STATE COLLEGE — Mike Hull doesn’t think Penn State’s defense got the respect it deserved this season.
On Monday, the Nittany Lions’ senior middle linebacker got plenty of it, though.
Hull was named the winner of the Butkus-Fitzgerald Award, given annually to the Big Ten’s Linebacker of the Year. Hull and defensive tackle Anthony Zettel also received first-team all-conference status from both the coaches and the media.
The media elected redshirt freshman receiver DaeSean Hamilton to its second team, and kicker Sam Ficken earned second-team honors from the coaches and the media.
The Nittany Lions were a top-10 defense nationally, allowing 20 or fewer points in all but three games this season. Yet Hull said he never thought the Lions were in the conversation among the best teams nationally, taking a back seat to fellow conference teams like Michigan State and Ohio State.
“That kind of stuff eats at us a little bit,” Hull said last week.
Hull played like a linebacker intent on disproving the doubters all season.
After his 13-tackle performance in the 34-10 loss to the Spartans on Saturday, Hull finished the regular season with 134 tackles — fifth-most
all-time in a single season at Linebacker U. He led the Big Ten and piled up more than twice as many tackles as any other Nittany Lion, with Valley View grad Nyeem Wartman his nearest competitor, at 64.
Hull registered a career-high 19 tackles in the overtime loss to Ohio State in October, and he finished with at least nine in every game but one, the lopsided defeat of Massachusetts on Sept. 20.
Zettel burst onto the scene after moving to defensive tackle from defensive end, where he played during his first two seasons with the Nittany Lions. A major factor that helped the Nittany Lions to one of the nation’s best rush defenses, Zettel finished with 36 tackles, but a whopping 15 of them were made behind the line of scrimmage. He also had eight sacks and eight pass breakups at the line. Perhaps most impressively, he became the first Penn state defensive lineman to intercept three passes in a season since at least 1989.

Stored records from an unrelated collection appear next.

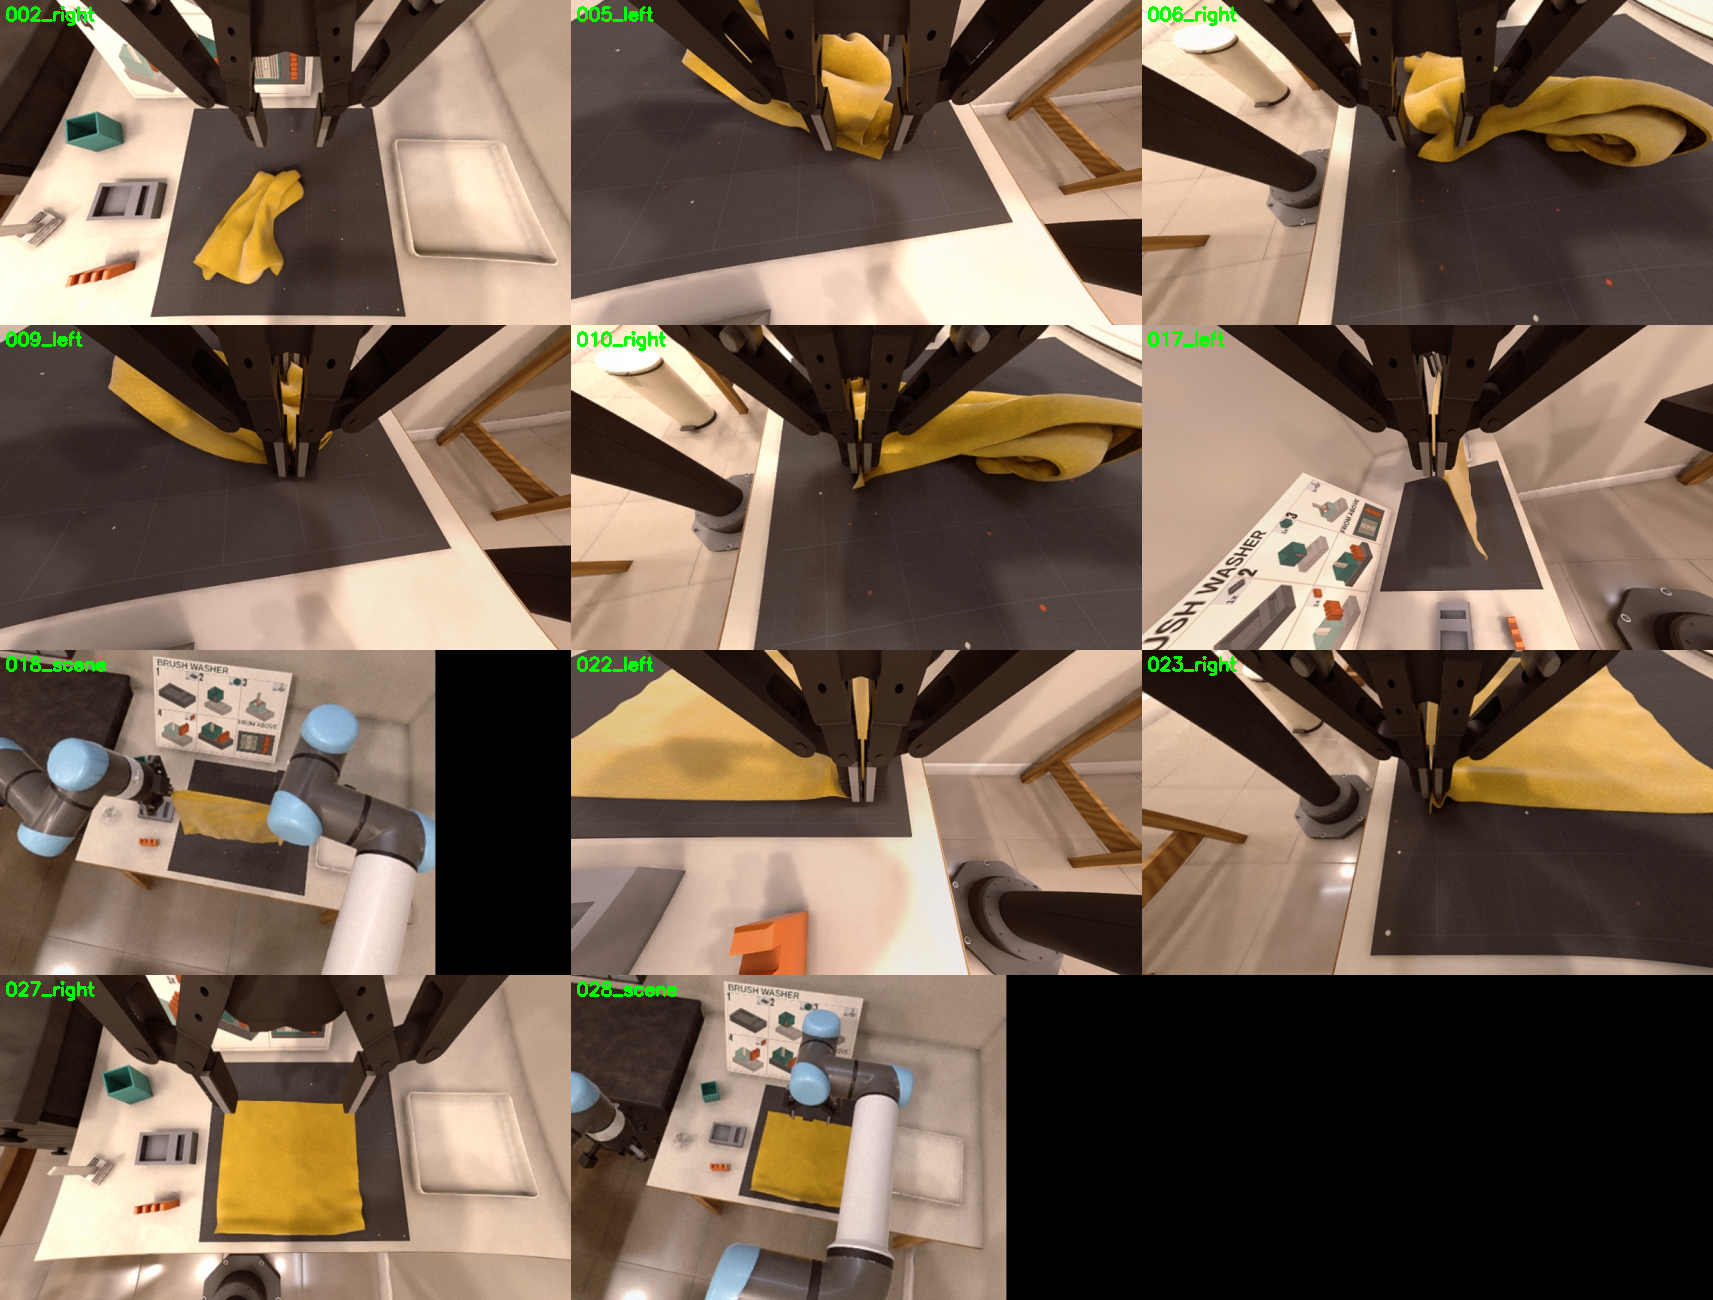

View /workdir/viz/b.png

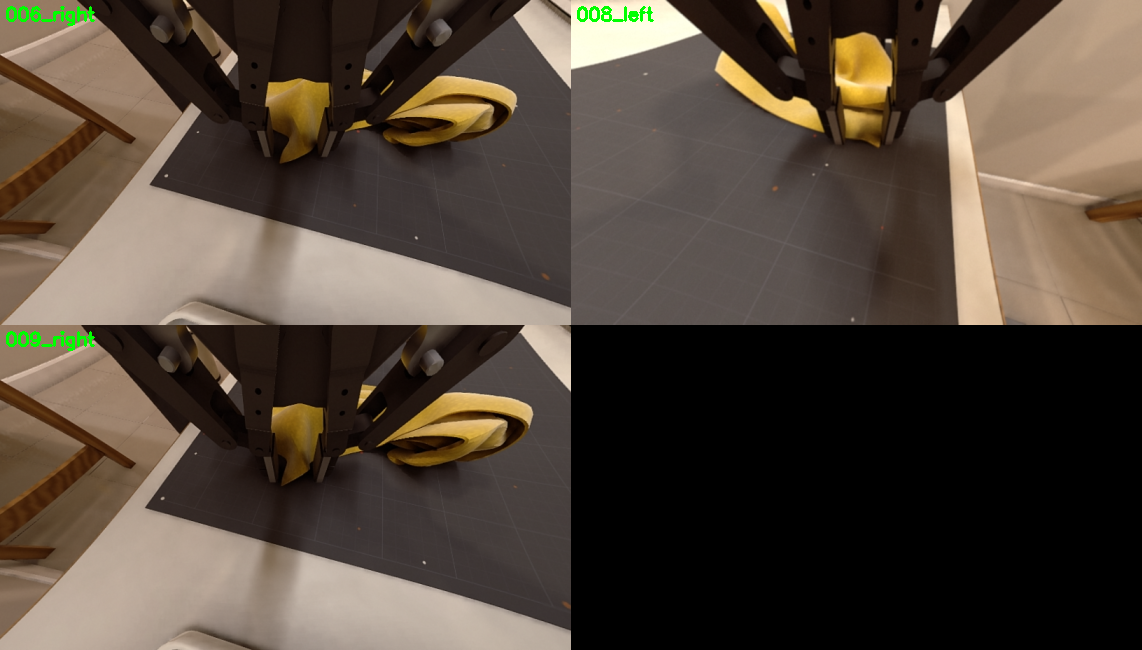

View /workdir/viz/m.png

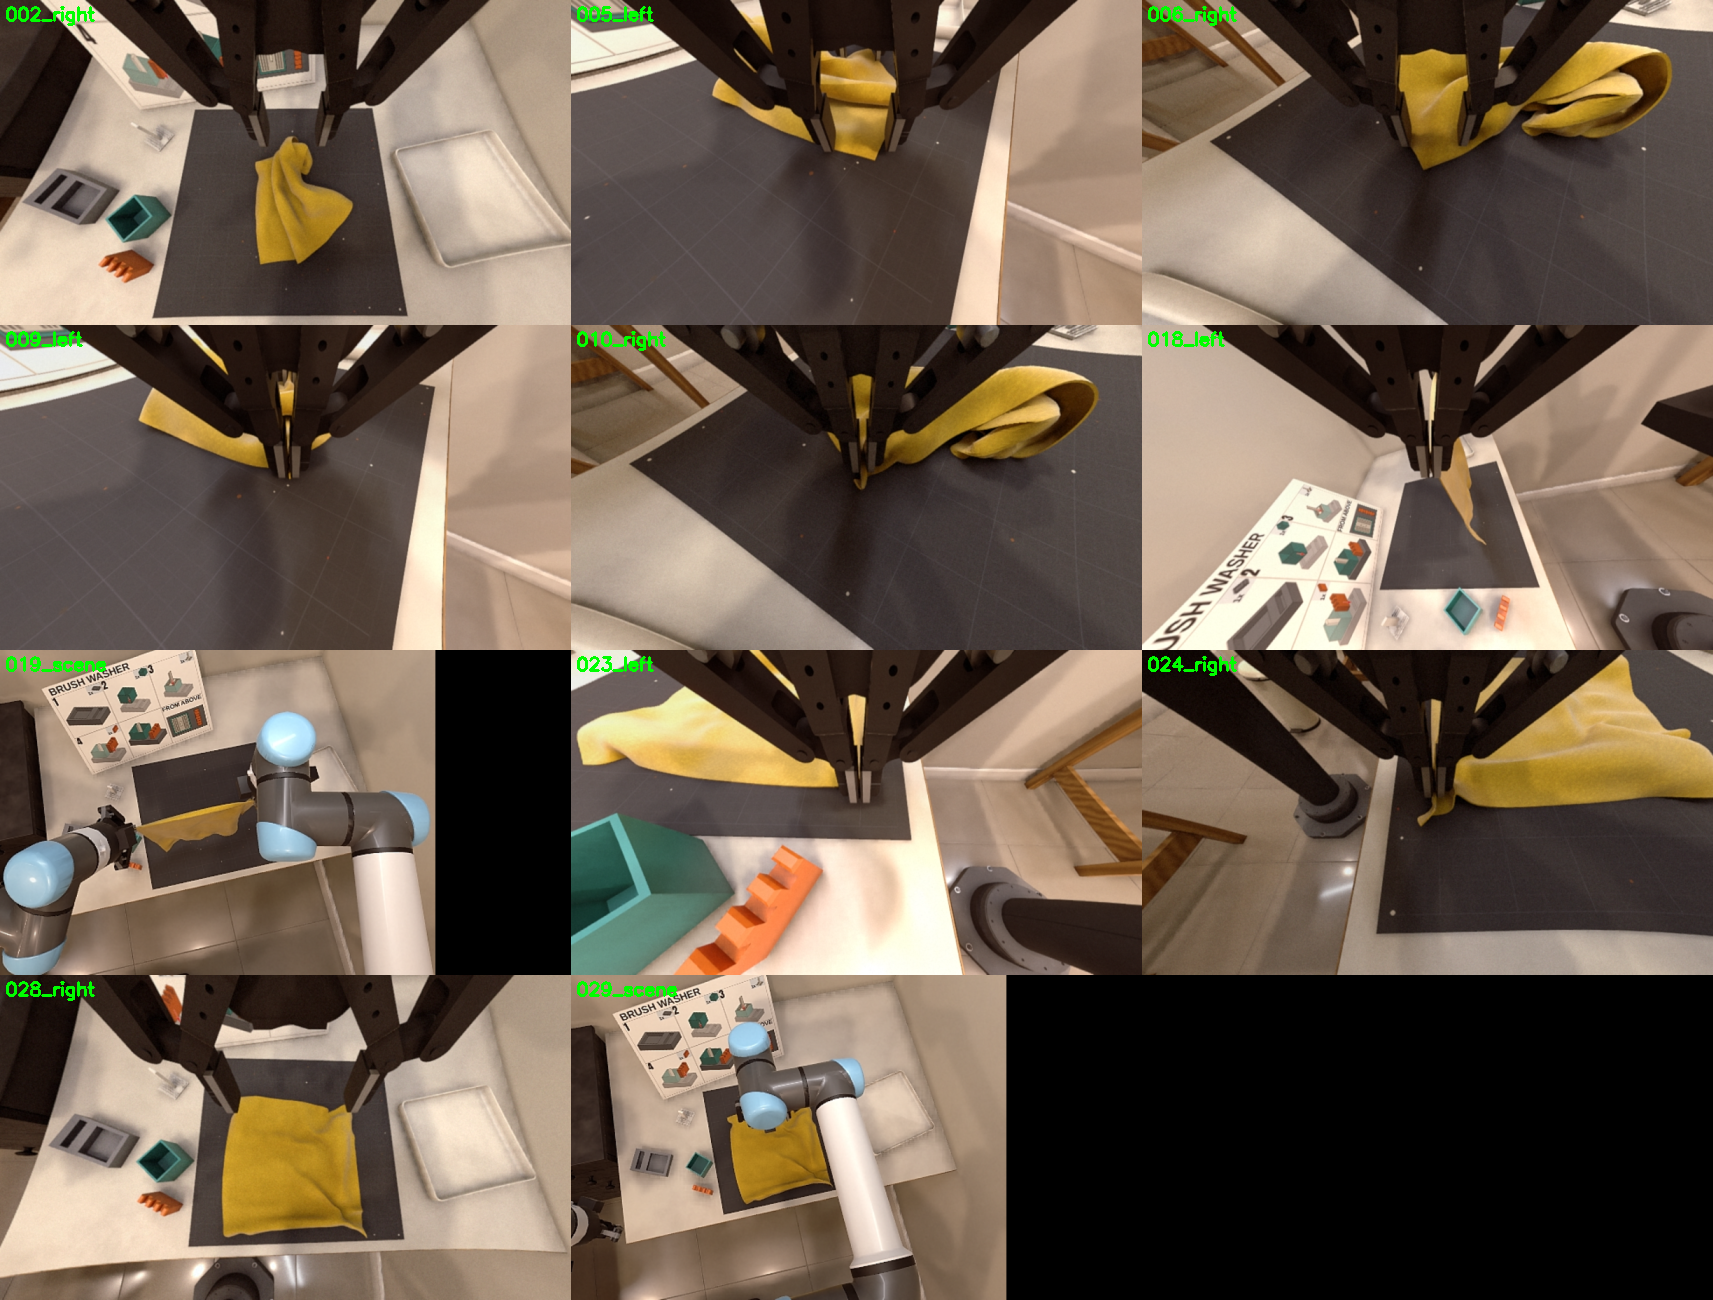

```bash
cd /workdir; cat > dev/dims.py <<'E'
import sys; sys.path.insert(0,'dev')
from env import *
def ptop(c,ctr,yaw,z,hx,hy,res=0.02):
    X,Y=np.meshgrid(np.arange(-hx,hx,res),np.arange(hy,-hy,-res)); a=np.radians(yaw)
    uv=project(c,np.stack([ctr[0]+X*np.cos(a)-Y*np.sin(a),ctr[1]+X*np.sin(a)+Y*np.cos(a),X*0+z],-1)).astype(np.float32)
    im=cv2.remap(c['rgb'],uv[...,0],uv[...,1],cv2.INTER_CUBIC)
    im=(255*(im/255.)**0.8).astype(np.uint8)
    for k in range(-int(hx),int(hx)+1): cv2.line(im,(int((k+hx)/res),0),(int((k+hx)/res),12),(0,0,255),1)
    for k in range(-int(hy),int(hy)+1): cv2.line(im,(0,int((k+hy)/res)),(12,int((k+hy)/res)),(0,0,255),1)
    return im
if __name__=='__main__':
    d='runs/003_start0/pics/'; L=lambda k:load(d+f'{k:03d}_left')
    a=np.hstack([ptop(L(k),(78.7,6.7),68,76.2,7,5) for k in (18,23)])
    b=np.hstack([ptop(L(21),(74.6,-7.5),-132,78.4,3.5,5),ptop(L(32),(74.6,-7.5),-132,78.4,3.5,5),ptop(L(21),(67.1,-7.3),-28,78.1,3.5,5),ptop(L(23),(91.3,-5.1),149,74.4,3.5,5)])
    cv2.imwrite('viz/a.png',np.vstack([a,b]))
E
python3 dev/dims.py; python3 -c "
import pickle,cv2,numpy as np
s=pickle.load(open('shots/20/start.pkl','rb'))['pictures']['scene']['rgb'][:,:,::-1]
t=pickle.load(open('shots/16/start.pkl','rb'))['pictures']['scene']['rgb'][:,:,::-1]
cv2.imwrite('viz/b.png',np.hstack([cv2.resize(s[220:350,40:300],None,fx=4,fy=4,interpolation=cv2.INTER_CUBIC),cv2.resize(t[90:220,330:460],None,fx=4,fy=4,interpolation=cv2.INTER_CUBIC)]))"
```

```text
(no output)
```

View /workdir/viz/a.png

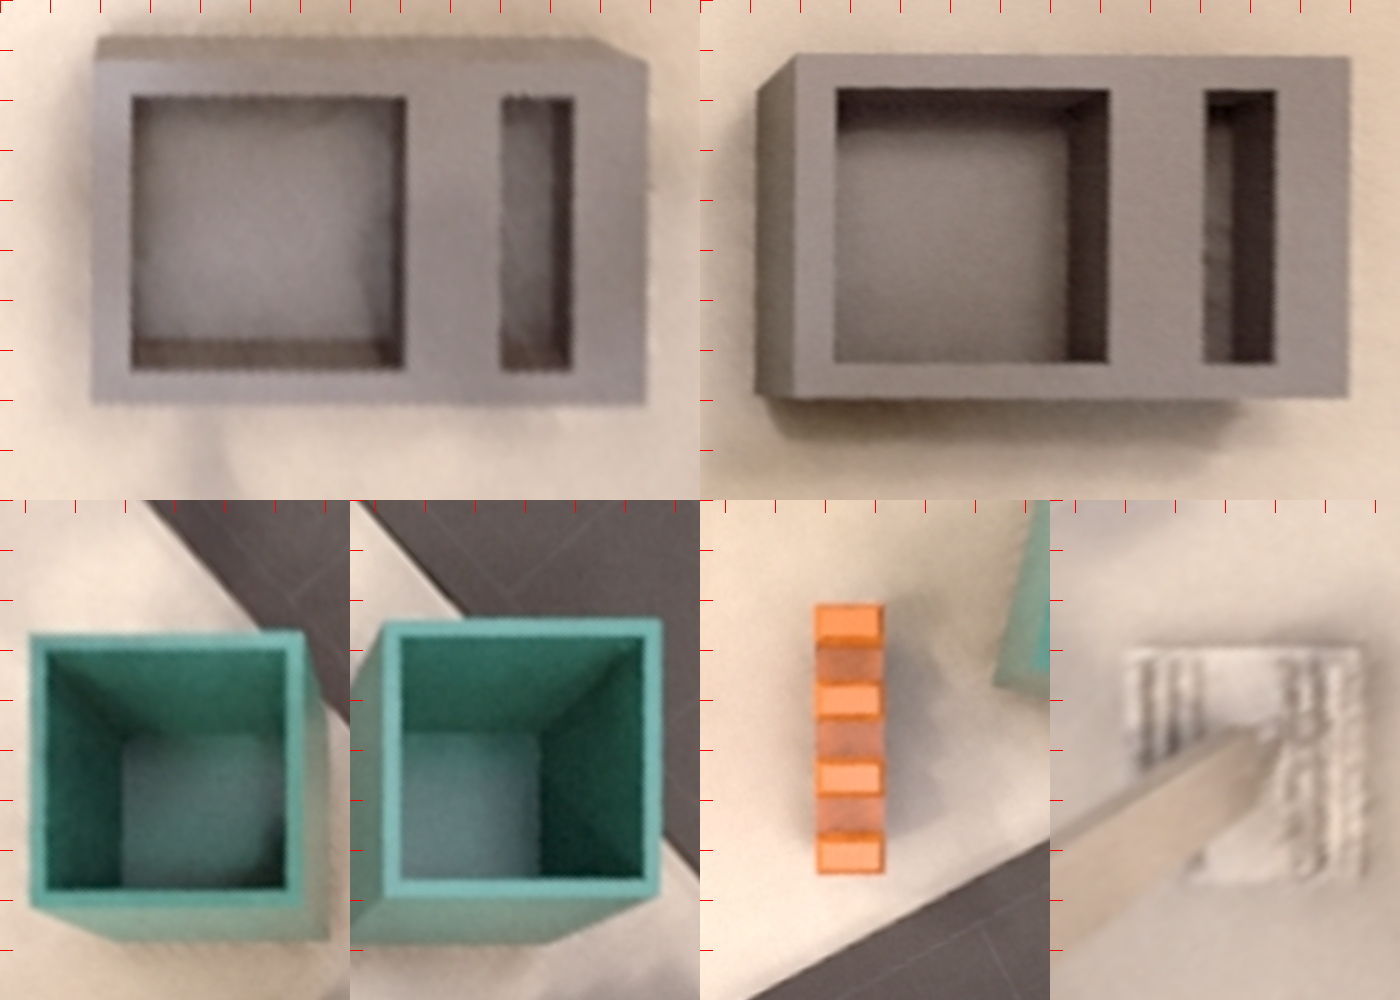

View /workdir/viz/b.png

When receivers coach Josh Gattis said in the summer that Hamilton would have a chance to be one of the best receivers in the Big Ten, many doubted. But the redshirt freshman who missed all of 2013 with a wrist injury proved to be Penn State’s most reliable target. He caught 75 passes for 848 yards and a touchdown.
Ficken was successful on 23-of-28 field goals and broke the Nittany Lions’ single-season record against Michigan State.